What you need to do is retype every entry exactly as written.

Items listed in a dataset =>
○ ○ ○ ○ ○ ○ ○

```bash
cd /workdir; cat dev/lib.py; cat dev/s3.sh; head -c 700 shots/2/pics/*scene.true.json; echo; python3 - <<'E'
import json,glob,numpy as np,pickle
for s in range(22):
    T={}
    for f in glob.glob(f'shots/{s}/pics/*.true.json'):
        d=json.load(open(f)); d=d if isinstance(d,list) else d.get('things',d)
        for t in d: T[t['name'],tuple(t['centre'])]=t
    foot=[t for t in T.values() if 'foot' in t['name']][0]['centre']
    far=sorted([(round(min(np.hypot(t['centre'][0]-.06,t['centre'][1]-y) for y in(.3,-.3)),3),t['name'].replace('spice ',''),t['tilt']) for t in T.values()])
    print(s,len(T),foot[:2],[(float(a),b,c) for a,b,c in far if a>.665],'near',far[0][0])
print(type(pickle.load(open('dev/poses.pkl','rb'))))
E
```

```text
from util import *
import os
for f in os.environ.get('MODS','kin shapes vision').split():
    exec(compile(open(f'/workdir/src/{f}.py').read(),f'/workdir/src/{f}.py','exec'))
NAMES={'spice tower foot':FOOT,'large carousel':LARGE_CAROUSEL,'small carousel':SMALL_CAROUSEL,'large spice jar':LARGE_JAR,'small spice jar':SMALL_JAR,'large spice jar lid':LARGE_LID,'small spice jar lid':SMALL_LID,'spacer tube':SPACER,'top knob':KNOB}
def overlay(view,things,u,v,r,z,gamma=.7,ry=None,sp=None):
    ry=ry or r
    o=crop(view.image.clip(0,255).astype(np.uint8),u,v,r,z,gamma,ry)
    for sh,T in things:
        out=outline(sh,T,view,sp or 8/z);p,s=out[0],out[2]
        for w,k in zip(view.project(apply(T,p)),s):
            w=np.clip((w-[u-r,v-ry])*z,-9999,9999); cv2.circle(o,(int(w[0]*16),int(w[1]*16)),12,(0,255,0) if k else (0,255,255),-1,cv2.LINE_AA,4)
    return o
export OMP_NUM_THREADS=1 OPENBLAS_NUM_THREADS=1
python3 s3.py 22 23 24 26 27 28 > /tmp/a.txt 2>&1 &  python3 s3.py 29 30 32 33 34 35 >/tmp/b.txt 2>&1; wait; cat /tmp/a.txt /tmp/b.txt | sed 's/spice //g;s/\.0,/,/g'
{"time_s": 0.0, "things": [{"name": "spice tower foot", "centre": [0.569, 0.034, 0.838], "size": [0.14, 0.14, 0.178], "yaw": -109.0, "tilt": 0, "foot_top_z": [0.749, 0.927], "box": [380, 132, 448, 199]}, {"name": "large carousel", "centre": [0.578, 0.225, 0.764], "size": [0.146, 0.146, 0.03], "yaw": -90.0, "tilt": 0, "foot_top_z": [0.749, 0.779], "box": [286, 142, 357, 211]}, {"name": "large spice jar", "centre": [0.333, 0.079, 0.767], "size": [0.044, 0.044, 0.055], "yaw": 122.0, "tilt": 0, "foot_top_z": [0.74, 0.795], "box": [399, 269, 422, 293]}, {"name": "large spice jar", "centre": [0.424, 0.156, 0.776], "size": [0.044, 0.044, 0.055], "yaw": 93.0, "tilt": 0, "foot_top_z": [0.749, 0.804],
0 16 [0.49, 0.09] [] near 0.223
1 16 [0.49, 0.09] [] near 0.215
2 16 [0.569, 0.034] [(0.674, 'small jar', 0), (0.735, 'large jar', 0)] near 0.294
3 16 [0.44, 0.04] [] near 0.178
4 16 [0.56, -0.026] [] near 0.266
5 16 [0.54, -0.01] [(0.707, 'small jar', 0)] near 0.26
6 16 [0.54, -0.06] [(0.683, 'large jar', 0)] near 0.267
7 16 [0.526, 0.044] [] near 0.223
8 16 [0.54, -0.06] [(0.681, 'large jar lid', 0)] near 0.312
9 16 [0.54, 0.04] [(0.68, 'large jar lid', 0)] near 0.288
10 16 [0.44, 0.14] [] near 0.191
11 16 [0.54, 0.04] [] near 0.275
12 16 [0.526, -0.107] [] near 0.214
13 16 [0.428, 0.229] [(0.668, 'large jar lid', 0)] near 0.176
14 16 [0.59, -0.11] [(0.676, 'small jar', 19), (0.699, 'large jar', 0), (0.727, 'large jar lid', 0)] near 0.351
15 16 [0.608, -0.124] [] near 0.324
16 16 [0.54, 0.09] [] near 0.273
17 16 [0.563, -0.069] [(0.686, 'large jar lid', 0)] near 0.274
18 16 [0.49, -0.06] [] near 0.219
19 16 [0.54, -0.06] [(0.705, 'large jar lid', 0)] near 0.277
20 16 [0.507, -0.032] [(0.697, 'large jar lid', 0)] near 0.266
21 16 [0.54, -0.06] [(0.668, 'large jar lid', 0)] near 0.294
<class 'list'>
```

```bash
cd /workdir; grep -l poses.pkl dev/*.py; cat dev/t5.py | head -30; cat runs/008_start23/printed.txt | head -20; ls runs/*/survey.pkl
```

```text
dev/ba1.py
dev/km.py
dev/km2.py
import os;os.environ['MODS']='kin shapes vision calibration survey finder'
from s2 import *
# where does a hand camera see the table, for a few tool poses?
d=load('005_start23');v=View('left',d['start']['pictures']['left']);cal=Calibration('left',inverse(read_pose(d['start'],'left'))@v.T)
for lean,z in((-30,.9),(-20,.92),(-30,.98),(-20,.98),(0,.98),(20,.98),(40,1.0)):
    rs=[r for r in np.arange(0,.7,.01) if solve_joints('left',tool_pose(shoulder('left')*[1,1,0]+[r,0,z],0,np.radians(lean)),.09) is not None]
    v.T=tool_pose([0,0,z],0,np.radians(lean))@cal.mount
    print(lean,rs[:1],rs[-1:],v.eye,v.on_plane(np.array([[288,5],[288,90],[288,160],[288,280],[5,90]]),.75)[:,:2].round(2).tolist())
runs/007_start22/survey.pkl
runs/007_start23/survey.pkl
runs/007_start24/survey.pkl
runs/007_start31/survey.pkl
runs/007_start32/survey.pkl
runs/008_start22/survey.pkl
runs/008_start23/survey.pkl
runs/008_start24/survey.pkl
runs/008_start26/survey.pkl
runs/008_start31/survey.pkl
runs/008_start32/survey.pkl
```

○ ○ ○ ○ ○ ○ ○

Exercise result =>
```bash
cd /workdir; cat dev/lib.py; cat dev/s3.sh; head -c 700 shots/2/pics/*scene.true.json; echo; python3 - <<'E'
import json,glob,numpy as np,pickle
for s in range(22):
    T={}
    for f in glob.glob(f'shots/{s}/pics/*.true.json'):
        d=json.load(open(f)); d=d if isinstance(d,list) else d.get('things',d)
        for t in d: T[t['name'],tuple(t['centre'])]=t
    foot=[t for t in T.values() if 'foot' in t['name']][0]['centre']
    far=sorted([(round(min(np.hypot(t['centre'][0]-.06,t['centre'][1]-y) for y in(.3,-.3)),3),t['name'].replace('spice ',''),t['tilt']) for t in T.values()])
    print(s,len(T),foot[:2],[(float(a),b,c) for a,b,c in far if a>.665],'near',far[0][0])
print(type(pickle.load(open('dev/poses.pkl','rb'))))
E
```

```text
from util import *
import os
for f in os.environ.get('MODS','kin shapes vision').split():
    exec(compile(open(f'/workdir/src/{f}.py').read(),f'/workdir/src/{f}.py','exec'))
NAMES={'spice tower foot':FOOT,'large carousel':LARGE_CAROUSEL,'small carousel':SMALL_CAROUSEL,'large spice jar':LARGE_JAR,'small spice jar':SMALL_JAR,'large spice jar lid':LARGE_LID,'small spice jar lid':SMALL_LID,'spacer tube':SPACER,'top knob':KNOB}
def overlay(view,things,u,v,r,z,gamma=.7,ry=None,sp=None):
    ry=ry or r
    o=crop(view.image.clip(0,255).astype(np.uint8),u,v,r,z,gamma,ry)
    for sh,T in things:
        out=outline(sh,T,view,sp or 8/z);p,s=out[0],out[2]
        for w,k in zip(view.project(apply(T,p)),s):
            w=np.clip((w-[u-r,v-ry])*z,-9999,9999); cv2.circle(o,(int(w[0]*16),int(w[1]*16)),12,(0,255,0) if k else (0,255,255),-1,cv2.LINE_AA,4)
    return o
export OMP_NUM_THREADS=1 OPENBLAS_NUM_THREADS=1
python3 s3.py 22 23 24 26 27 28 > /tmp/a.txt 2>&1 &  python3 s3.py 29 30 32 33 34 35 >/tmp/b.txt 2>&1; wait; cat /tmp/a.txt /tmp/b.txt | sed 's/spice //g;s/\.0,/,/g'
{"time_s": 0.0, "things": [{"name": "spice tower foot", "centre": [0.569, 0.034, 0.838], "size": [0.14, 0.14, 0.178], "yaw": -109.0, "tilt": 0, "foot_top_z": [0.749, 0.927], "box": [380, 132, 448, 199]}, {"name": "large carousel", "centre": [0.578, 0.225, 0.764], "size": [0.146, 0.146, 0.03], "yaw": -90.0, "tilt": 0, "foot_top_z": [0.749, 0.779], "box": [286, 142, 357, 211]}, {"name": "large spice jar", "centre": [0.333, 0.079, 0.767], "size": [0.044, 0.044, 0.055], "yaw": 122.0, "tilt": 0, "foot_top_z": [0.74, 0.795], "box": [399, 269, 422, 293]}, {"name": "large spice jar", "centre": [0.424, 0.156, 0.776], "size": [0.044, 0.044, 0.055], "yaw": 93.0, "tilt": 0, "foot_top_z": [0.749, 0.804],
0 16 [0.49, 0.09] [] near 0.223
1 16 [0.49, 0.09] [] near 0.215
2 16 [0.569, 0.034] [(0.674, 'small jar', 0), (0.735, 'large jar', 0)] near 0.294
3 16 [0.44, 0.04] [] near 0.178
4 16 [0.56, -0.026] [] near 0.266
5 16 [0.54, -0.01] [(0.707, 'small jar', 0)] near 0.26
6 16 [0.54, -0.06] [(0.683, 'large jar', 0)] near 0.267
7 16 [0.526, 0.044] [] near 0.223
8 16 [0.54, -0.06] [(0.681, 'large jar lid', 0)] near 0.312
9 16 [0.54, 0.04] [(0.68, 'large jar lid', 0)] near 0.288
10 16 [0.44, 0.14] [] near 0.191
11 16 [0.54, 0.04] [] near 0.275
12 16 [0.526, -0.107] [] near 0.214
13 16 [0.428, 0.229] [(0.668, 'large jar lid', 0)] near 0.176
14 16 [0.59, -0.11] [(0.676, 'small jar', 19), (0.699, 'large jar', 0), (0.727, 'large jar lid', 0)] near 0.351
15 16 [0.608, -0.124] [] near 0.324
16 16 [0.54, 0.09] [] near 0.273
17 16 [0.563, -0.069] [(0.686, 'large jar lid', 0)] near 0.274
18 16 [0.49, -0.06] [] near 0.219
19 16 [0.54, -0.06] [(0.705, 'large jar lid', 0)] near 0.277
20 16 [0.507, -0.032] [(0.697, 'large jar lid', 0)] near 0.266
21 16 [0.54, -0.06] [(0.668, 'large jar lid', 0)] near 0.294
<class 'list'>
```

```bash
cd /workdir; grep -l poses.pkl dev/*.py; cat dev/t5.py | head -30; cat runs/008_start23/printed.txt | head -20; ls runs/*/survey.pkl
```

```text
dev/ba1.py
dev/km.py
dev/km2.py
import os;os.environ['MODS']='kin shapes vision calibration survey finder'
from s2 import *
# where does a hand camera see the table, for a few tool poses?
d=load('005_start23');v=View('left',d['start']['pictures']['left']);cal=Calibration('left',inverse(read_pose(d['start'],'left'))@v.T)
for lean,z in((-30,.9),(-20,.92),(-30,.98),(-20,.98),(0,.98),(20,.98),(40,1.0)):
    rs=[r for r in np.arange(0,.7,.01) if solve_joints('left',tool_pose(shoulder('left')*[1,1,0]+[r,0,z],0,np.radians(lean)),.09) is not None]
    v.T=tool_pose([0,0,z],0,np.radians(lean))@cal.mount
    print(lean,rs[:1],rs[-1:],v.eye,v.on_plane(np.array([[288,5],[288,90],[288,160],[288,280],[5,90]]),.75)[:,:2].round(2).tolist())
runs/007_start22/survey.pkl
runs/007_start23/survey.pkl
runs/007_start24/survey.pkl
runs/007_start31/survey.pkl
runs/007_start32/survey.pkl
runs/008_start22/survey.pkl
runs/008_start23/survey.pkl
runs/008_start24/survey.pkl
runs/008_start26/survey.pkl
runs/008_start31/survey.pkl
runs/008_start32/survey.pkl
```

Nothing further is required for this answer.